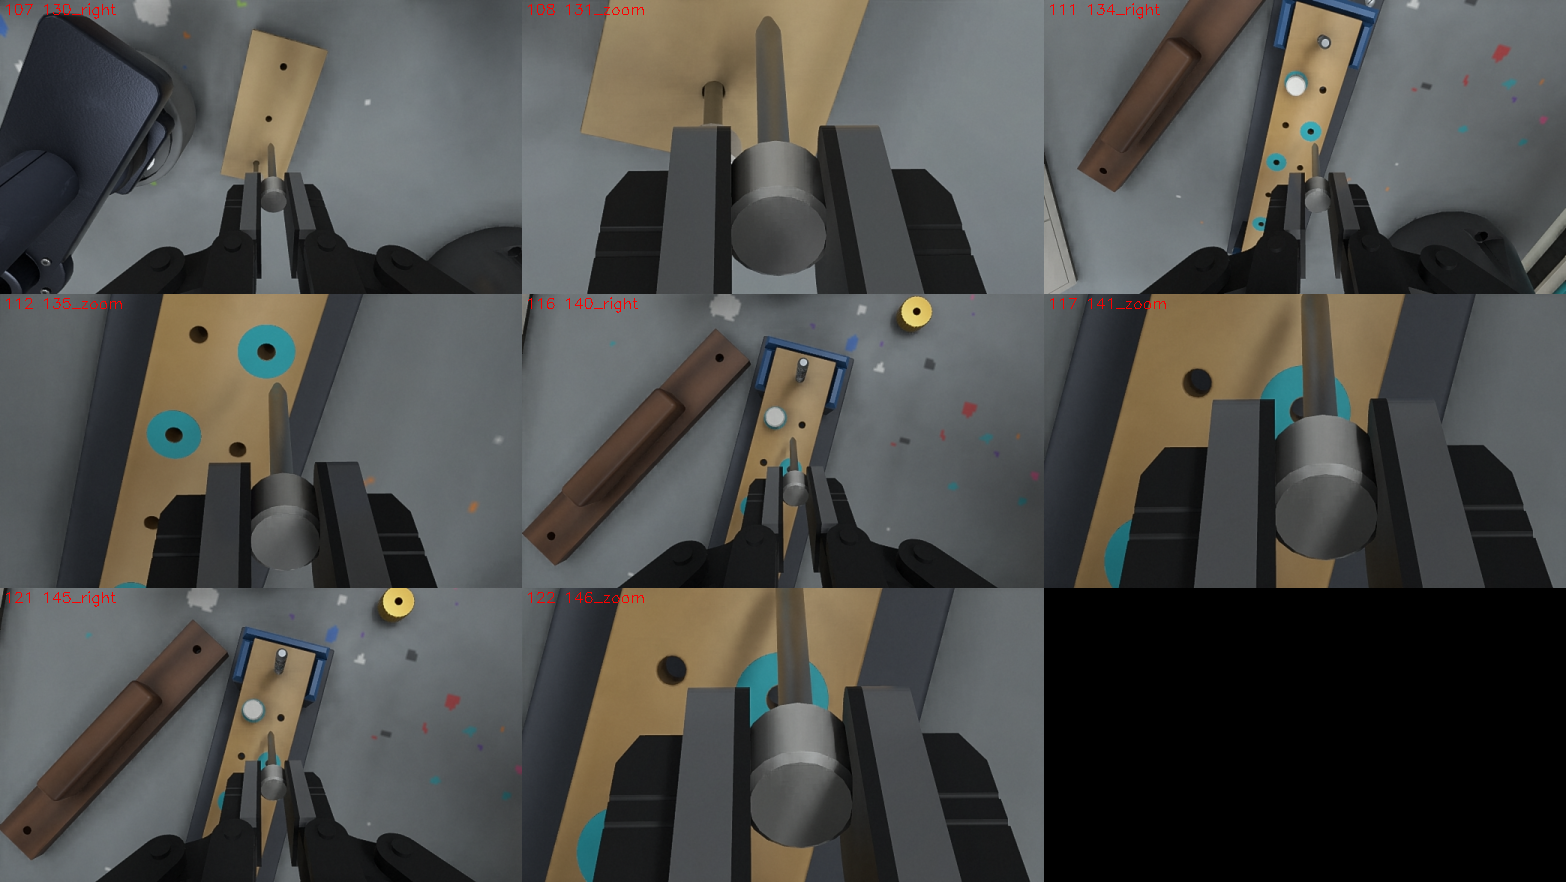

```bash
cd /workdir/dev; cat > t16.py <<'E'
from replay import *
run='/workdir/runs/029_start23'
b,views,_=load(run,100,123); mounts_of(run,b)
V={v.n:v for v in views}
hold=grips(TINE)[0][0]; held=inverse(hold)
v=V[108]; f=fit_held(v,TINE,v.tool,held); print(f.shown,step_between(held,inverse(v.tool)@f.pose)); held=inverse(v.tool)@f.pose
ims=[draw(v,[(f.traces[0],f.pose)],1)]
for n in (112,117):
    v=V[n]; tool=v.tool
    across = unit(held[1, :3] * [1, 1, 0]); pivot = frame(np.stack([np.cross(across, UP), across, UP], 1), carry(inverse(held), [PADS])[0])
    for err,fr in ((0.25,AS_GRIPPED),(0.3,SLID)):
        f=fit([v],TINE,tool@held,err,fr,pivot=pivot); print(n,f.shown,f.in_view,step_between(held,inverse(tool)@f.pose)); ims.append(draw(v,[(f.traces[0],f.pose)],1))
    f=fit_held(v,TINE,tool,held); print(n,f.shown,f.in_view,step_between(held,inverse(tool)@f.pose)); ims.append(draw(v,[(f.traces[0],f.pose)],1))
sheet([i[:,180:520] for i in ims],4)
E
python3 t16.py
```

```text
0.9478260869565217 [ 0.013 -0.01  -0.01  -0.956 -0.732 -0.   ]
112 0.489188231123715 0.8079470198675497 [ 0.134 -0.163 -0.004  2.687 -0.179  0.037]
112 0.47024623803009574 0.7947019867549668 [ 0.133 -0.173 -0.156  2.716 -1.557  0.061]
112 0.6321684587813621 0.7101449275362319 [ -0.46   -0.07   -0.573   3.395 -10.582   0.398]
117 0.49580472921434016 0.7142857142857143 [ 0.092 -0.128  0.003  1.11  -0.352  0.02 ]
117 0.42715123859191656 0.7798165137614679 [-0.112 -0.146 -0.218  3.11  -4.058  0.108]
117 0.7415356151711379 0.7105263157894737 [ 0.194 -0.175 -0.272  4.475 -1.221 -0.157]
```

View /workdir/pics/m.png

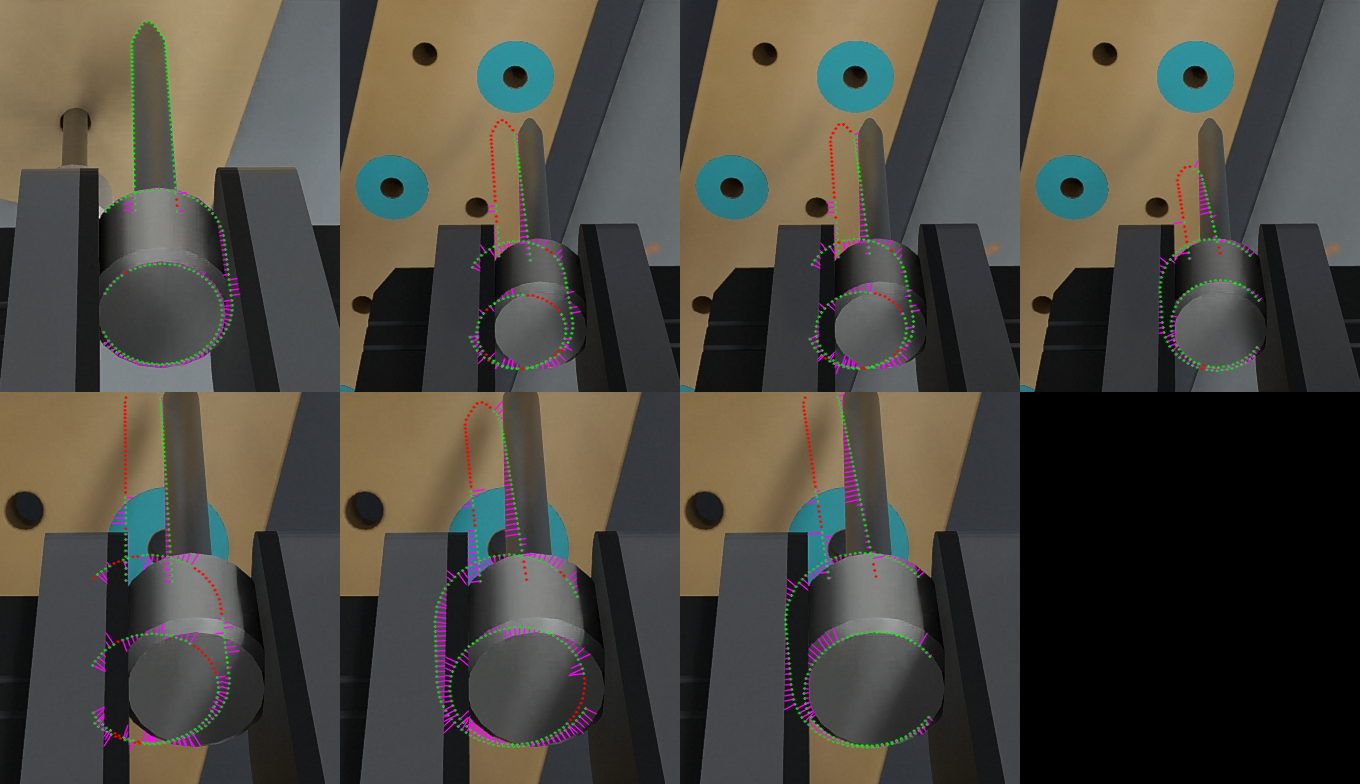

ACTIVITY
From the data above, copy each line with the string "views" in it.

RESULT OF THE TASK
b,views,_=load(run,100,123); mounts_of(run,b)
V={v.n:v for v in views}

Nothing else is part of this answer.